Bonus: You will have leftovers from this Easy Turkey Chili. I like to take this for lunch the next day and spread it on some good whole-grain toast!
Hearty and Easy Turkey Chili Twice-Baked Potatoes
- 3 large russet potatoes - scrubbed and dried
- 2 tablespoons olive oil - divided
- 1 pinch salt
- 1 pinch ground black pepper
- 1 pound ground turkey (minced turkey) - lean
- 1 medium yellow onion - diced
- 1 medium green pepper (green capsicum) - diced
- 2 cloves garlic - minced
- 1 tablespoon chili powder (chilli powder in British English)
- 1 teaspoon cumin
- ½ teaspoon garlic powder
- ½ teaspoon red pepper flakes - crushed
- 1 can tomato - 28-ounce, partially drained
- 1½ cups cheddar cheese - shredded
- 1 cup Greek yogurt - for serving
- 2 tablespoons chives - chopped
- Preheat the oven to 425°F. Line a baking sheet with aluminum foil.
- Prick the russet potatoes all over with a fork, then rub with 1 tablespoon olive oil, and sprinkle with salt and pepper. Bake in the oven for 50-60 minutes, flipping halfway. You want the skins to be crispy and the insides to be tender.
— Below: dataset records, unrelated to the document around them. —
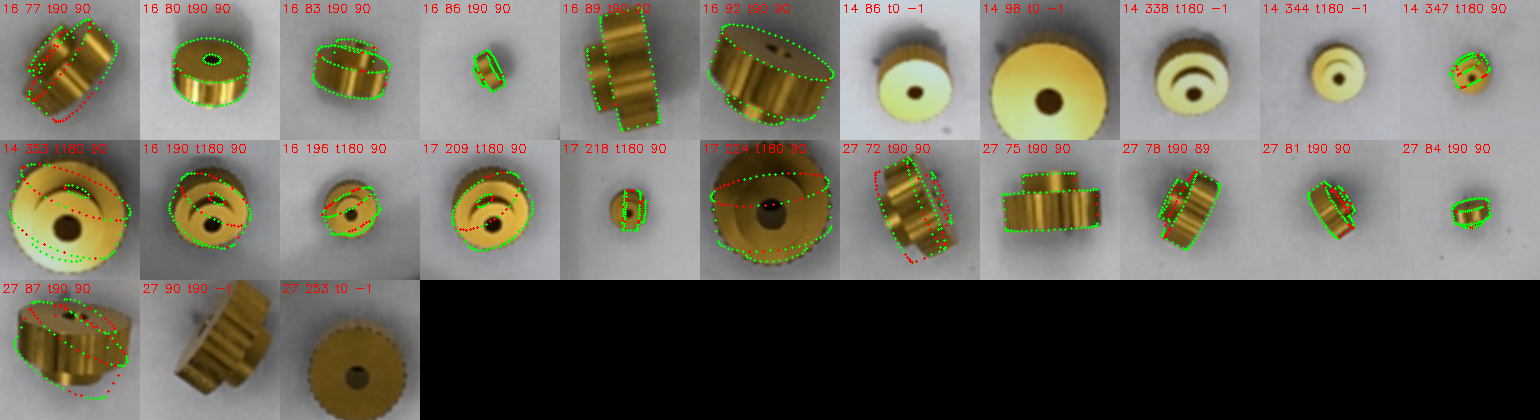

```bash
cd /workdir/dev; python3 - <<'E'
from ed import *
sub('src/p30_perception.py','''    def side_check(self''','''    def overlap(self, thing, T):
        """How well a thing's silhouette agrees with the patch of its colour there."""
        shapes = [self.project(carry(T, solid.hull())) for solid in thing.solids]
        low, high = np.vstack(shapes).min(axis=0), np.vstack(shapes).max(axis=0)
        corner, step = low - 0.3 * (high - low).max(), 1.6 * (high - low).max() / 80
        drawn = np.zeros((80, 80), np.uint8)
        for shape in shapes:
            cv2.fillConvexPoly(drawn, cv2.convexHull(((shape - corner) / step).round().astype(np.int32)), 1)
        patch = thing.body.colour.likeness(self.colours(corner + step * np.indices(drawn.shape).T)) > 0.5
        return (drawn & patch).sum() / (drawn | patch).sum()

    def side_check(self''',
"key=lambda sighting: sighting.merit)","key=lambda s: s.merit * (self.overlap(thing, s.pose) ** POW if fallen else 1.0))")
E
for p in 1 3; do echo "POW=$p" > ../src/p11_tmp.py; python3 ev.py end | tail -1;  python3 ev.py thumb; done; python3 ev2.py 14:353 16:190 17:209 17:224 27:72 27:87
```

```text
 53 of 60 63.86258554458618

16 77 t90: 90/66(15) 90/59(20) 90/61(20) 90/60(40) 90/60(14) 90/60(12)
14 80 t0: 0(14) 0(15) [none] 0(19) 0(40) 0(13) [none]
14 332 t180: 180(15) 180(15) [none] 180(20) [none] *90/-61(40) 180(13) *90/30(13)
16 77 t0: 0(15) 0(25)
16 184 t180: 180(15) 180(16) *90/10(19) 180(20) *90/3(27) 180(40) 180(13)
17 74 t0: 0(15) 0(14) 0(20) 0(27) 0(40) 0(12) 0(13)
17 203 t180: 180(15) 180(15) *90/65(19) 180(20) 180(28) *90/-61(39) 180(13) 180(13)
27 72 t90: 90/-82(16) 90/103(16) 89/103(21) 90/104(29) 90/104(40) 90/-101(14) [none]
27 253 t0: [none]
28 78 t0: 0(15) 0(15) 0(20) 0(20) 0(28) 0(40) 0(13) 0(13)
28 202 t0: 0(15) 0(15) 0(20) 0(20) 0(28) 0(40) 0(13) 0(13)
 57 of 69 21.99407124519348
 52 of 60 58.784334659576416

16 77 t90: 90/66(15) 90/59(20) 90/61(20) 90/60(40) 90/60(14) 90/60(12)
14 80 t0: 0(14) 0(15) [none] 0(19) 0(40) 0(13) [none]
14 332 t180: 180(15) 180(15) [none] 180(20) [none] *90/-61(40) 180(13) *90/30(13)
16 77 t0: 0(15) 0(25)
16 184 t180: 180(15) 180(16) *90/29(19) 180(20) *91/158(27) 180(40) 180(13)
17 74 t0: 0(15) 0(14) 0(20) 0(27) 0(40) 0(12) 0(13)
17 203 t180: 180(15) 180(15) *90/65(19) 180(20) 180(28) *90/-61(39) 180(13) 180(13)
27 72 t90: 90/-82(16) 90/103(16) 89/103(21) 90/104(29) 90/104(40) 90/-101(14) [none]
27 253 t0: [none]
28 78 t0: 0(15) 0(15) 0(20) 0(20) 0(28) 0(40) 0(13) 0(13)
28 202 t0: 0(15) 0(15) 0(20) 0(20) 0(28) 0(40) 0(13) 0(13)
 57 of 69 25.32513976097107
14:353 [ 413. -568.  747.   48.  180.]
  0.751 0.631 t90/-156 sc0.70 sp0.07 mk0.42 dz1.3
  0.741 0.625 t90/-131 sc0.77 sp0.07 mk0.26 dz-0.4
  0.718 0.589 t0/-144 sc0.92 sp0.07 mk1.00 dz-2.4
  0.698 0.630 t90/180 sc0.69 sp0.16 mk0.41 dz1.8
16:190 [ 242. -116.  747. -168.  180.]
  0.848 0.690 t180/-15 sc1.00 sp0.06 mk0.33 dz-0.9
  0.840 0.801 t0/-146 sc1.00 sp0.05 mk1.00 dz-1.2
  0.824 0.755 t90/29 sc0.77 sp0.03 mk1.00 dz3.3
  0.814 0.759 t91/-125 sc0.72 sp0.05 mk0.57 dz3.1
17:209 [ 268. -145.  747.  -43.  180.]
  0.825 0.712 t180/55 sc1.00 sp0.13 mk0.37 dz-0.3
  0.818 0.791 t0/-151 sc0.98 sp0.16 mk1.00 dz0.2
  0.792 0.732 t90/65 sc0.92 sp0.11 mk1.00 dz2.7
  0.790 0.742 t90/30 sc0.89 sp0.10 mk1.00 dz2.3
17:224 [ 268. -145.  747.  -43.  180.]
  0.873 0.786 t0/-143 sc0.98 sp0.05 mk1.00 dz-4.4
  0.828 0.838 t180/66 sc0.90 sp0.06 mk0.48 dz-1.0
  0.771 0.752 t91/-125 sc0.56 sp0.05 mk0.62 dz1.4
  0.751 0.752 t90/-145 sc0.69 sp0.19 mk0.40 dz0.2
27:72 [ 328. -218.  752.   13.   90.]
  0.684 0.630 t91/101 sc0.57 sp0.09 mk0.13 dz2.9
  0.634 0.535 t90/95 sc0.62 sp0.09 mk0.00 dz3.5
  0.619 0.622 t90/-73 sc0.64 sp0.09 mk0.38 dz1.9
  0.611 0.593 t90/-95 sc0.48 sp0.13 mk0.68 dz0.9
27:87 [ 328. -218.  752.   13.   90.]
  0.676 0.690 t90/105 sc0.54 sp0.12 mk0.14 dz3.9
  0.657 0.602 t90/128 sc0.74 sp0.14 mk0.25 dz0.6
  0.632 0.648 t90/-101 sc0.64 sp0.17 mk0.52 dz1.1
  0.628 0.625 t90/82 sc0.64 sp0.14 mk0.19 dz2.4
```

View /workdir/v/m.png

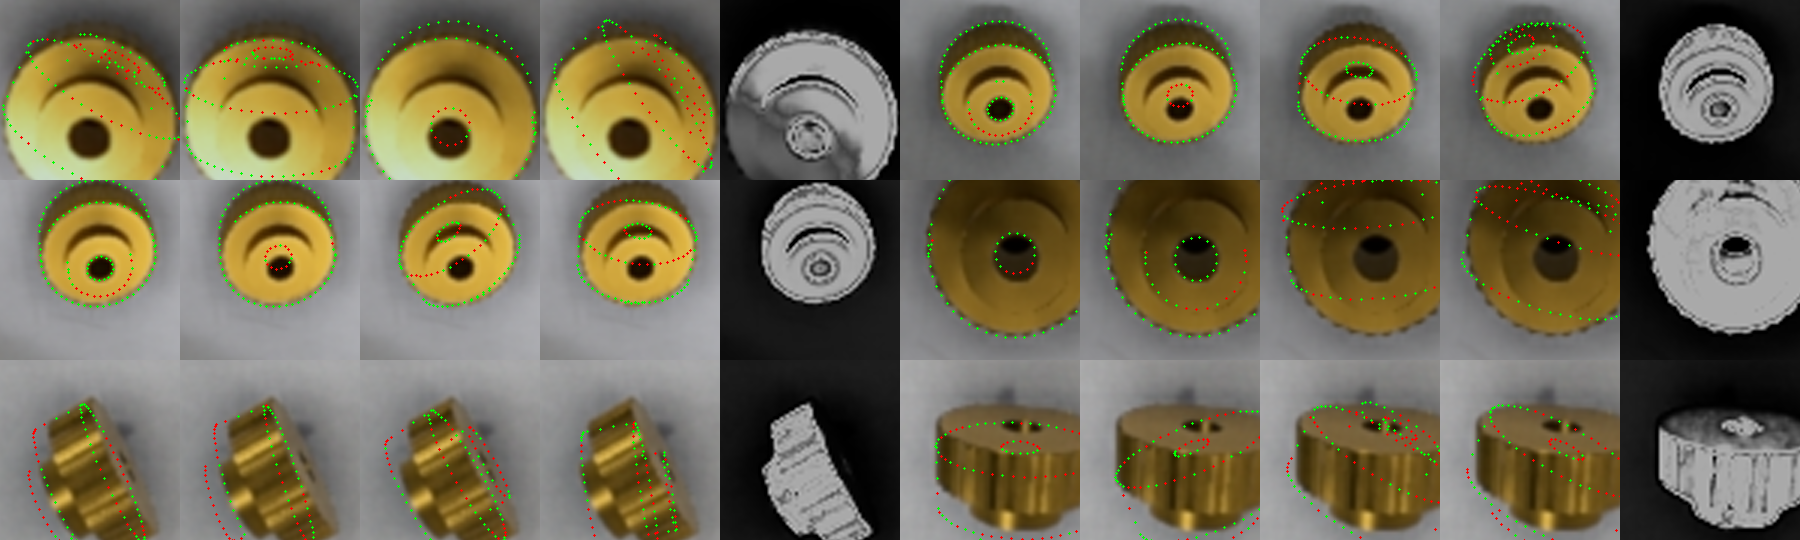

- In the meantime, make the chili. In a large pot or Dutch oven, heat the remaining 1 tablespoon of olive oil over medium-high heat.
- Cook the ground turkey until browned, about 5 minutes. Hit it with a hint of salt and pepper, just to gently flavor the meat. Add the onions, peppers, and garlic, and sauté for another 5-8 minutes, until the vegetables become slightly tender.
- Next, add the spices, and combine. Make sure you drain some of the liquid from the canned tomatoes before adding them to the mix. You don’t have to drain the full can, because some of the liquid will be good, but you don’t want the chili to be too liquidy.
- Allow the chili to come to a boil, and then simmer for 25-30 minutes, stirring every so often. You want the chili to reduce by at least half! Once it is reduced, taste the chili and adjust the seasoning as necessary.
- When the potatoes are done, let them cool for about 5 minutes before handling (you don’t want to burn yourself)! Cut them in half lengthwise, and scoop out most of the flesh, leaving about a ¼ inch border. Place the potato flesh into a bowl.
- Add approximately half to three-quarters of the chili to the bowl and mix gently with the potato. Scoop the mixture back into the potato skins and top with shredded cheese (as much as you’d like).
- Place the potatoes back on the baking sheet and broil for 5 minutes until the cheese is melted and bubbly.
- Serve topped with a scoop of Greek yogurt and a sprinkle of chopped chives!